これらの数値が無意味ということではありません。ただ、実際の開発効率を左右するのは、あなたのリポジトリを読めるか、テストを走らせられるか、PRフローに乗るか、権限設計に合うか、そして人間のreviewerが受け入れられるdiffを出せるかです。
導入前チェックリスト
- 同じ実issueで両方を試す。 toy problemではなく、複数ファイルを読み、ロジックを直し、テストを走らせ、必要ならドキュメントも更新する課題を使いましょう。

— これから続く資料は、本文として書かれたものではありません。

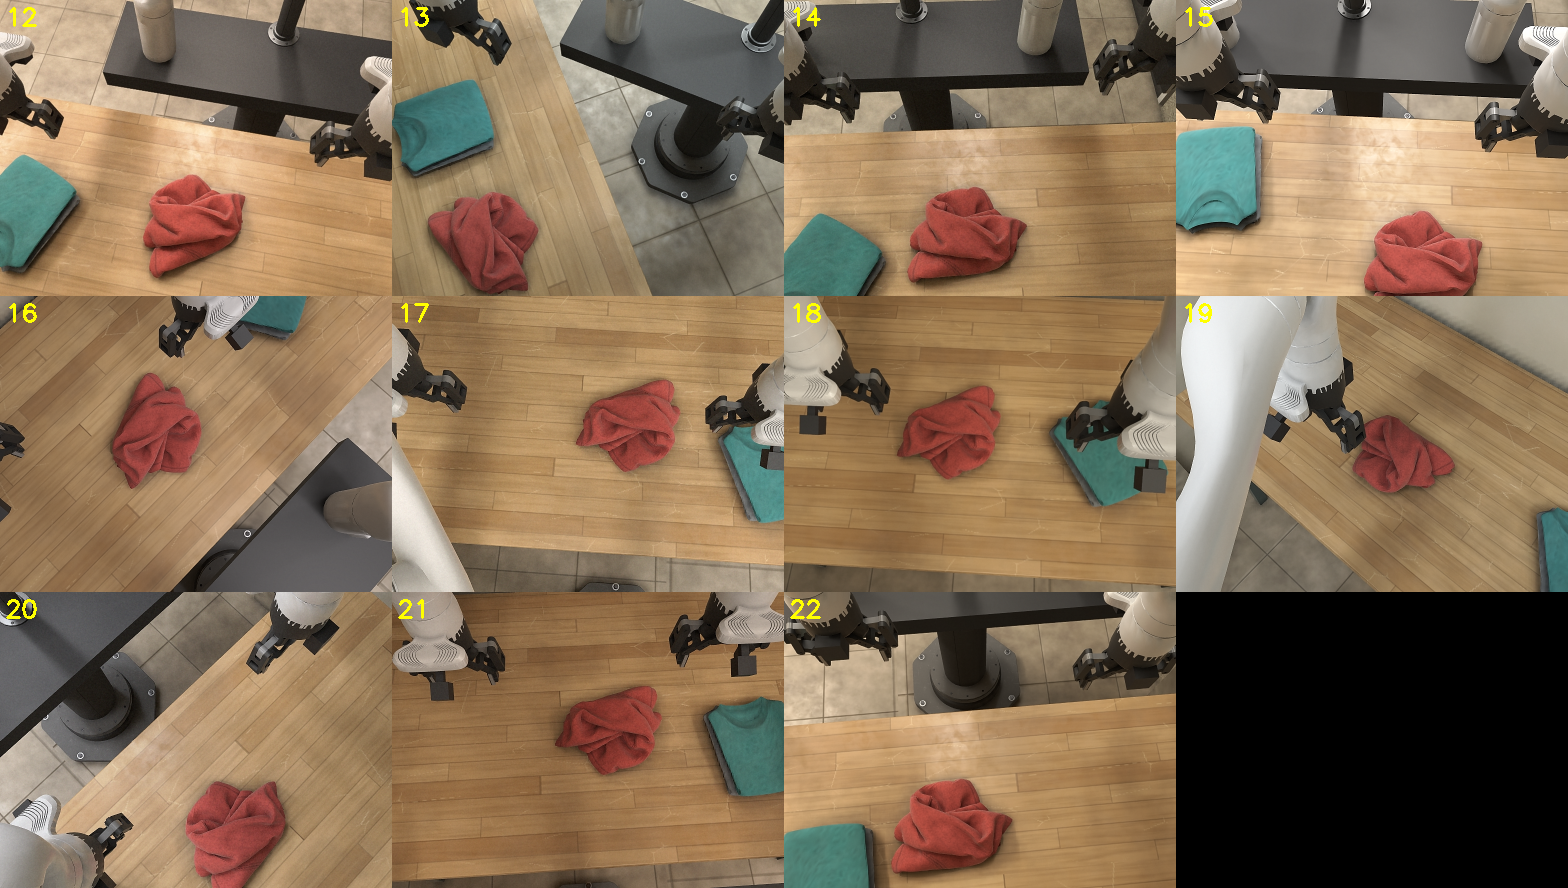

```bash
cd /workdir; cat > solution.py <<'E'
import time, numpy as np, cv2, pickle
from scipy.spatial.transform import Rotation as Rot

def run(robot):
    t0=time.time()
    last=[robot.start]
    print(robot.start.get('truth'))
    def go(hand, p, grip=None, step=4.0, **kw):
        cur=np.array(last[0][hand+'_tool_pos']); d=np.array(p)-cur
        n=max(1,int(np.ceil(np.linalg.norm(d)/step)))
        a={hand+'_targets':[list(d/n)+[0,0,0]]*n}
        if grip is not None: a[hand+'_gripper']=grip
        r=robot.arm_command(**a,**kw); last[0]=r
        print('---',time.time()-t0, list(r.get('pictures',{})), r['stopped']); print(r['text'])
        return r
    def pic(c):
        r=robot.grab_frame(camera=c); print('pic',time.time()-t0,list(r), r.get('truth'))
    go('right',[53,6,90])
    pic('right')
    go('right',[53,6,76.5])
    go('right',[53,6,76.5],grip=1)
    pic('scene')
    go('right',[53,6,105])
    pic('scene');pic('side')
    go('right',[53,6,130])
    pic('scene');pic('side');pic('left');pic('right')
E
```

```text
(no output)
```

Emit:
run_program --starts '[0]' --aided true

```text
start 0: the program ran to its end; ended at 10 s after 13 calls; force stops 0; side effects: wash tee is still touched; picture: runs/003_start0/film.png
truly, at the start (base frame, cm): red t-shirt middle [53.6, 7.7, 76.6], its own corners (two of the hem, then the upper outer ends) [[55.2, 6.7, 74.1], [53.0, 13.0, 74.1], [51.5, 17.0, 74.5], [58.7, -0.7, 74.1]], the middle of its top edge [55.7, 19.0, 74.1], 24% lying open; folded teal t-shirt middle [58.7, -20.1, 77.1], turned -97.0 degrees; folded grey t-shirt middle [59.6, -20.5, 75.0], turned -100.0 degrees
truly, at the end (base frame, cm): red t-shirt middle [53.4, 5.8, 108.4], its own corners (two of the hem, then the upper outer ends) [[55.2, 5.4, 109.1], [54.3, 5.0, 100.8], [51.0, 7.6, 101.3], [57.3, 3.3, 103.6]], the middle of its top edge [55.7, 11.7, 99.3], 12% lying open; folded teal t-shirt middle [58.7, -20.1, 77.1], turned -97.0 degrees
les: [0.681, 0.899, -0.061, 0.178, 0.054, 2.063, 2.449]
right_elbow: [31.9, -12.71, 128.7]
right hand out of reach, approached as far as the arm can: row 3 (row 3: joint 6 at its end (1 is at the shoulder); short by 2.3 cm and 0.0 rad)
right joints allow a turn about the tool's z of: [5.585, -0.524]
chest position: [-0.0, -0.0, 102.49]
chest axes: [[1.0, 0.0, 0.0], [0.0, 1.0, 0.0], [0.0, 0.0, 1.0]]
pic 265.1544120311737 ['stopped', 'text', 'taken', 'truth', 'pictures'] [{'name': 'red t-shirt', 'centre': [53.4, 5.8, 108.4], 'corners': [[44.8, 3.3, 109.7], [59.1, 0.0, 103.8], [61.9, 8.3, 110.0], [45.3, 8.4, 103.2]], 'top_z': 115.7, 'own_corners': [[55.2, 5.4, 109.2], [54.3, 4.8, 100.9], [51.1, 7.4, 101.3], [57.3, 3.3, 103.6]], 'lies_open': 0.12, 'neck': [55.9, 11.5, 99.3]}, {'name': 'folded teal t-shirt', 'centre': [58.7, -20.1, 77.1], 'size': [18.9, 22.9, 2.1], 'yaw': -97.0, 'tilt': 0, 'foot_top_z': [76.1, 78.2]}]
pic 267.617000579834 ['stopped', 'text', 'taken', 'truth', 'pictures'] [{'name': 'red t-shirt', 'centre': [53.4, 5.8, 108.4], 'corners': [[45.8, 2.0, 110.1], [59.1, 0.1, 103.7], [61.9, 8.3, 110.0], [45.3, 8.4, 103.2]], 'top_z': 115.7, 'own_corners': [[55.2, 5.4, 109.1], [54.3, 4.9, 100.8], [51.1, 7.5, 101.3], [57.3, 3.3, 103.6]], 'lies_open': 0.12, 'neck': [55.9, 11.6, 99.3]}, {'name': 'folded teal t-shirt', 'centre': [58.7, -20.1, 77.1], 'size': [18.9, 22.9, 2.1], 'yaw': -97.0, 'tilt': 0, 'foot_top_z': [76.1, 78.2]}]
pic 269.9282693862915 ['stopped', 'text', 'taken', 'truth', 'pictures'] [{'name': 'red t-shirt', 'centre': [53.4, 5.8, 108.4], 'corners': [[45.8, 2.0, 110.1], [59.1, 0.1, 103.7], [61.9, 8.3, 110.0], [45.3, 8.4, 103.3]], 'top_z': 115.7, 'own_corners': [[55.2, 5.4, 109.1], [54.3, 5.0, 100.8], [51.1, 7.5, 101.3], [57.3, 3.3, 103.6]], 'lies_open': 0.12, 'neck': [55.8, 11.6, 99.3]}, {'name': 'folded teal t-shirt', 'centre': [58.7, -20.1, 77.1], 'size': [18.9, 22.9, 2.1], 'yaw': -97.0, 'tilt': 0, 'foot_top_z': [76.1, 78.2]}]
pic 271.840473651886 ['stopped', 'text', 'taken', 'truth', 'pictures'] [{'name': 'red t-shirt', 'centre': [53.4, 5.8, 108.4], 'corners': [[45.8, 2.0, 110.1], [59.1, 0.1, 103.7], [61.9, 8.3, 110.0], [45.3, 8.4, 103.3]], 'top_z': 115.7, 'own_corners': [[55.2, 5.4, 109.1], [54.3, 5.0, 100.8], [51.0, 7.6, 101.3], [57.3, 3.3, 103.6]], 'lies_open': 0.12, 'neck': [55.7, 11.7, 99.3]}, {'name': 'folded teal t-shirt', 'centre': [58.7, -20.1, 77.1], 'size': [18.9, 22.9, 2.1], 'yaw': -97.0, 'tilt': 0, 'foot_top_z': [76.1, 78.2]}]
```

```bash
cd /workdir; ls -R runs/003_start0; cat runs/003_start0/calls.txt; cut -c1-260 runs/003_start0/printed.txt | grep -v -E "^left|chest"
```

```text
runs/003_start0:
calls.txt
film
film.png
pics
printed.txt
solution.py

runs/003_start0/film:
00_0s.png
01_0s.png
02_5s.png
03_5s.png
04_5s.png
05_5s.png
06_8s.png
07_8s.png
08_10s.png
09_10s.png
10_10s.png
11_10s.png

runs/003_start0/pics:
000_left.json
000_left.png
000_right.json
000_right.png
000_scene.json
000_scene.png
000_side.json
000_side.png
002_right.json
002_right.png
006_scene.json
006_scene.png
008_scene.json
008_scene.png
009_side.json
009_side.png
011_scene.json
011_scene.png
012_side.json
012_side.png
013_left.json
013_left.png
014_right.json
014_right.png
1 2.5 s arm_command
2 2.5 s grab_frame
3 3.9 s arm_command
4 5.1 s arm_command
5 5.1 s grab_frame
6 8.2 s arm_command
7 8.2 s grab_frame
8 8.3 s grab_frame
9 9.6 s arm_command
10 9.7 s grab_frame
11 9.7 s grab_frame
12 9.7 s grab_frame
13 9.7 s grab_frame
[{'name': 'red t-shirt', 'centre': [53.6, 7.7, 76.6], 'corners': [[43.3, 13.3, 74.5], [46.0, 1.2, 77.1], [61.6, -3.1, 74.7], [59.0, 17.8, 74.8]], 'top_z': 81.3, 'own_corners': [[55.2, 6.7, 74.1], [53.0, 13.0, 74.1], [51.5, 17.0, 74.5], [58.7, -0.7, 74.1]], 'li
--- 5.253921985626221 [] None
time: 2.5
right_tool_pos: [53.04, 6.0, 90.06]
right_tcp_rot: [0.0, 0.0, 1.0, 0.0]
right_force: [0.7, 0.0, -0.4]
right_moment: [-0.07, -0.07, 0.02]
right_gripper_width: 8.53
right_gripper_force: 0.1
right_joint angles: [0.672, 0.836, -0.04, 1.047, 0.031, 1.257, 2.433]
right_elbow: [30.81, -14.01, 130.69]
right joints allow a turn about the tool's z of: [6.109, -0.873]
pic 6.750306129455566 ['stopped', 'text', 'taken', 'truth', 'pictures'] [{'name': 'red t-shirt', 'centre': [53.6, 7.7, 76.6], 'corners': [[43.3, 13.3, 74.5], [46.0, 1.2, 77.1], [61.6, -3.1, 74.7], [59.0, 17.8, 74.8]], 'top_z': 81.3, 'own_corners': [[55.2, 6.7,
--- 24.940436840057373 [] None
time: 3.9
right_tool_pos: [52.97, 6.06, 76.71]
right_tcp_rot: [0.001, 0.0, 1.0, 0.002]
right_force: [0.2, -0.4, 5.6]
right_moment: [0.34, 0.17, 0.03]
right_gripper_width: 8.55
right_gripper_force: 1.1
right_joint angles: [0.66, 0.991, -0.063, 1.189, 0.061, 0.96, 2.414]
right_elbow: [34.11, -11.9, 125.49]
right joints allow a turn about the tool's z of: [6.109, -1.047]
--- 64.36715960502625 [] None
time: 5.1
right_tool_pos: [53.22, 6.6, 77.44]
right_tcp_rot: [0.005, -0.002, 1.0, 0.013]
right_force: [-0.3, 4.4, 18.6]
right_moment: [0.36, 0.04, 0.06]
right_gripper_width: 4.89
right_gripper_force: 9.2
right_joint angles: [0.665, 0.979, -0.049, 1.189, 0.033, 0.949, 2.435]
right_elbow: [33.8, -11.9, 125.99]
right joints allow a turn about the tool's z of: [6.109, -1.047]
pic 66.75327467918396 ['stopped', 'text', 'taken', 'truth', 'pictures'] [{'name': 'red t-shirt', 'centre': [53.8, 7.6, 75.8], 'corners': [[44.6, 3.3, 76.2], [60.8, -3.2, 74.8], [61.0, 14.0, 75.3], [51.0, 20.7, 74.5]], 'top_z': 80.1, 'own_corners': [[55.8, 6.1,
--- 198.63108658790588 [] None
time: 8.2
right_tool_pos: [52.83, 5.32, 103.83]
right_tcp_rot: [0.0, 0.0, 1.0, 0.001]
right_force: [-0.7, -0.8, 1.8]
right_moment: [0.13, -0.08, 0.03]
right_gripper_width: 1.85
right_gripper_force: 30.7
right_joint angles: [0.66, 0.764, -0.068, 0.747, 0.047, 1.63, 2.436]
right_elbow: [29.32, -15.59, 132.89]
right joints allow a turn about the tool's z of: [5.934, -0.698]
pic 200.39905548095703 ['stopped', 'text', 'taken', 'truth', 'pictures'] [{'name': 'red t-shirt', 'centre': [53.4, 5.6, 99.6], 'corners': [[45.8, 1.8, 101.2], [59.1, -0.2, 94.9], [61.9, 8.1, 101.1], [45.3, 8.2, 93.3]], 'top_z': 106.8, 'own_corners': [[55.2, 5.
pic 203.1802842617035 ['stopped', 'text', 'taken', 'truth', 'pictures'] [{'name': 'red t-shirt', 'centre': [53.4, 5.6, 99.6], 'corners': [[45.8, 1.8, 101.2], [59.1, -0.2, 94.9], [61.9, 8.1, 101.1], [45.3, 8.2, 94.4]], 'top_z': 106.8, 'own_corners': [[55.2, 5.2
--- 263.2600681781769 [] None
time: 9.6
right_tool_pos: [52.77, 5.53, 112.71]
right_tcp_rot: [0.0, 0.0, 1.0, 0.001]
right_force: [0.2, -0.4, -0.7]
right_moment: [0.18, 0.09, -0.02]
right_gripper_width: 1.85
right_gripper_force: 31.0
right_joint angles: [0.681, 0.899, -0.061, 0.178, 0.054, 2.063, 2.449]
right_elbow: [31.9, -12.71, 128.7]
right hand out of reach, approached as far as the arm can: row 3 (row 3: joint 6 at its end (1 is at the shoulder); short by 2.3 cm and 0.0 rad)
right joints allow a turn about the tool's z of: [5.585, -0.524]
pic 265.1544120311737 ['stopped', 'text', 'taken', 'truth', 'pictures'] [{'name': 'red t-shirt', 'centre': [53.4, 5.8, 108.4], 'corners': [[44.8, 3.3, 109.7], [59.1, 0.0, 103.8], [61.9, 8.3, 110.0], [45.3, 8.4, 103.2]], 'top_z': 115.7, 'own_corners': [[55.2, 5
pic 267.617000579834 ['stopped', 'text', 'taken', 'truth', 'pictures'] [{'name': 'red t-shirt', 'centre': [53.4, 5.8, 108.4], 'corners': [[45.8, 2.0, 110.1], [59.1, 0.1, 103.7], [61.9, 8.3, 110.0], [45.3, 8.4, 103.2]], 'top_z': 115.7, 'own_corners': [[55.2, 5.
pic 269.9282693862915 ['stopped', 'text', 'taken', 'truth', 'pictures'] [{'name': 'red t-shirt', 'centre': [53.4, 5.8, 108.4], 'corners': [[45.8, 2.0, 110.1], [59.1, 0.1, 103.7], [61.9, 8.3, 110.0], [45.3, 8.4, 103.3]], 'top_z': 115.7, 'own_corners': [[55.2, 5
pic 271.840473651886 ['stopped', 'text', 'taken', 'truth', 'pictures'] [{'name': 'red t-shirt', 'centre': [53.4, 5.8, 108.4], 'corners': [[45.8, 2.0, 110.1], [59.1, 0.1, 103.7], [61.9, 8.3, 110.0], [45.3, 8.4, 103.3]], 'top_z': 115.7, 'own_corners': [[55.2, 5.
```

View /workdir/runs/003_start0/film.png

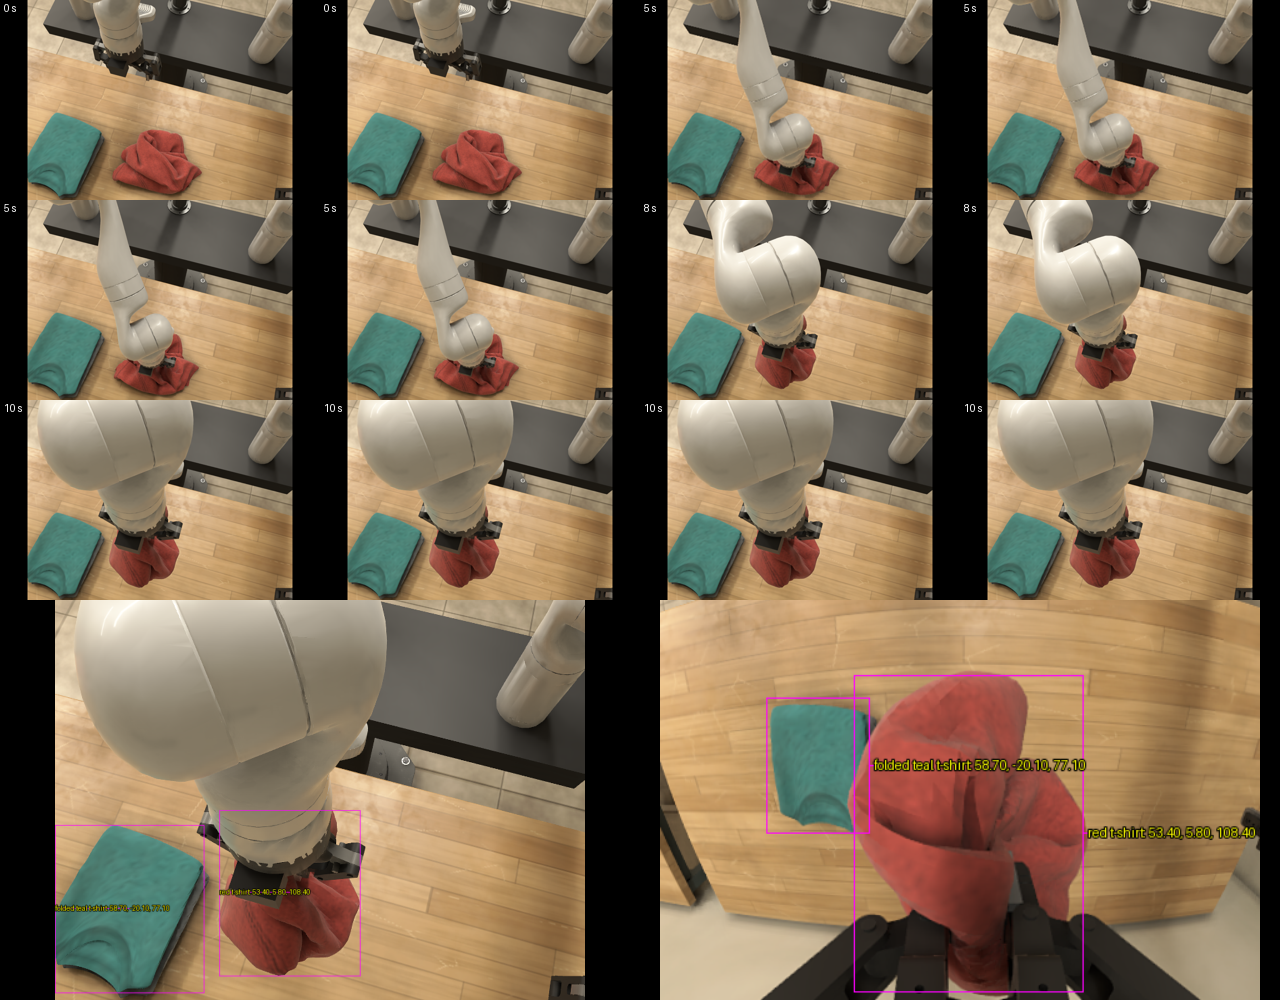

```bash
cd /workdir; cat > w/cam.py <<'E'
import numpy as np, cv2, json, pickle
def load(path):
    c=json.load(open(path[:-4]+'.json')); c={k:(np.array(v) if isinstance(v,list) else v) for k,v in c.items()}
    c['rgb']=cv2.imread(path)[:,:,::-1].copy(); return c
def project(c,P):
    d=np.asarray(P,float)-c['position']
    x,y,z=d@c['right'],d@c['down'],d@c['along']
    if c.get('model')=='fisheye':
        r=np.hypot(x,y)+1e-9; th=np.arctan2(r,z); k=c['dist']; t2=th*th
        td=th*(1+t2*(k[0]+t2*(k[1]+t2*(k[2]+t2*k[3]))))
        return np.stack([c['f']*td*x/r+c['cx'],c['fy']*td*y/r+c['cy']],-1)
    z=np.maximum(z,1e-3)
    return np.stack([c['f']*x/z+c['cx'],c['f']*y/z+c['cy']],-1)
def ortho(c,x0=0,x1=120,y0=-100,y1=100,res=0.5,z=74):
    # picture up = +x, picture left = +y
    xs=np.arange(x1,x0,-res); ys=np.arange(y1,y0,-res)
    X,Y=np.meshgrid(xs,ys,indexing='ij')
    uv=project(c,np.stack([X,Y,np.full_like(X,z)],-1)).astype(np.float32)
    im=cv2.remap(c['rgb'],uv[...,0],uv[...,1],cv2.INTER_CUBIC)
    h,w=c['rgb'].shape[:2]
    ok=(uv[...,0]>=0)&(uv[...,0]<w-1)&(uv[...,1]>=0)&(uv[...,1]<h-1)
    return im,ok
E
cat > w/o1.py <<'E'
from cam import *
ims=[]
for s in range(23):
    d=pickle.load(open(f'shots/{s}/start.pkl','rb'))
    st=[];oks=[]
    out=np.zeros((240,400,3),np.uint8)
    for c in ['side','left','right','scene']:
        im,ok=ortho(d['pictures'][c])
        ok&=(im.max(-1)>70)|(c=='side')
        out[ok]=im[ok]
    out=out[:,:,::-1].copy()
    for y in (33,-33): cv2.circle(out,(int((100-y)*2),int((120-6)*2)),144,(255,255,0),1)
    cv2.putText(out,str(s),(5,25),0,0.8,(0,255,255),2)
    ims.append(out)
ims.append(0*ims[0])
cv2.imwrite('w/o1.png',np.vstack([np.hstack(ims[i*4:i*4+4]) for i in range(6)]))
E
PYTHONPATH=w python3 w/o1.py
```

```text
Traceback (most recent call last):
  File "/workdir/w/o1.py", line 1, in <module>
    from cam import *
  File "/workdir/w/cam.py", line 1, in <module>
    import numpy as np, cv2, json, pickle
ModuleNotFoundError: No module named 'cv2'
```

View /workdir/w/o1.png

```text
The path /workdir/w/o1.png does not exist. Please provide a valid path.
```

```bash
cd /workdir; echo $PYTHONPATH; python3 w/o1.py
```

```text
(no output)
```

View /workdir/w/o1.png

- 必ずreview可能なdiffを出させる。 Windows版Codex appのrelease notesは、reviewable diffsを編集、破棄、PR化できると説明しています。どちらのツールを使う場合でも、人間が確認できる境界を作ることが大前提です [
41]。
- ツール権限を先に決める。 Claude CodeはMCPでGitHub、Sentry、company-internal serverへ接続でき、hooksで特定イベントに処理を差し込めます。allowlistや権限境界を決めずに広げるのは危険です [
17][
20]。
- PR、commit、token、costを観測する。 Claude Codeのmonitoringドキュメントは、pull request、commit、cost usage、token usageなどのmetricsを挙げています。どちらを採用する場合でも、同種の指標で本当に時間が浮いているかを見るべきです [
21]。
- 単発回答ではなく、issueからmerged PRまでの時間を見る。 エンジニアリング組織にとって重要なのは、1回の回答の見栄えではなく、レビュー負荷、手戻り率、マージまでの総時間です。
最終的な選び方
- 個人開発、ローカルでのリファクタリング、デバッグ、テスト実行が中心なら、まずClaude Code。 公式の位置づけとVS Code連携は、リポジトリ内での対話的な開発に近いです [
15][
22]。
- チームのPRレビュー、Slack連携、クラウドタスク、並行agent運用が中心なら、まずOpenAI Codex。 pricing、cookbook、release notesのいずれも、その流れを直接支えています [
37][
35][
41]。
- 社内ツールが多い企業では、Claude Codeを優先評価。 MCP、subagents、skills、hooks、monitoringにより、私有ツールや統制されたagent workflowへ接続しやすい構成です [
17][
18][
19][
20][
21]。
- ChatGPTやOpenAIの利用基盤がすでにあるなら、Codexの導入コストは低くなりやすいです。 CodexはChatGPTで動くcoding agentとして位置づけられ、Web、CLI、IDE extension、iOS、クラウド連携をまたぐ形で提供されています [
46][
37]。
一言でまとめるなら、Claude Codeはターミナルの中で一緒にリポジトリを直すAIエンジニアに近く、OpenAI CodexはChatGPT、PR、Slack、複数インターフェースをまたいでタスクをさばくcoding agent基盤に近い、という違いです。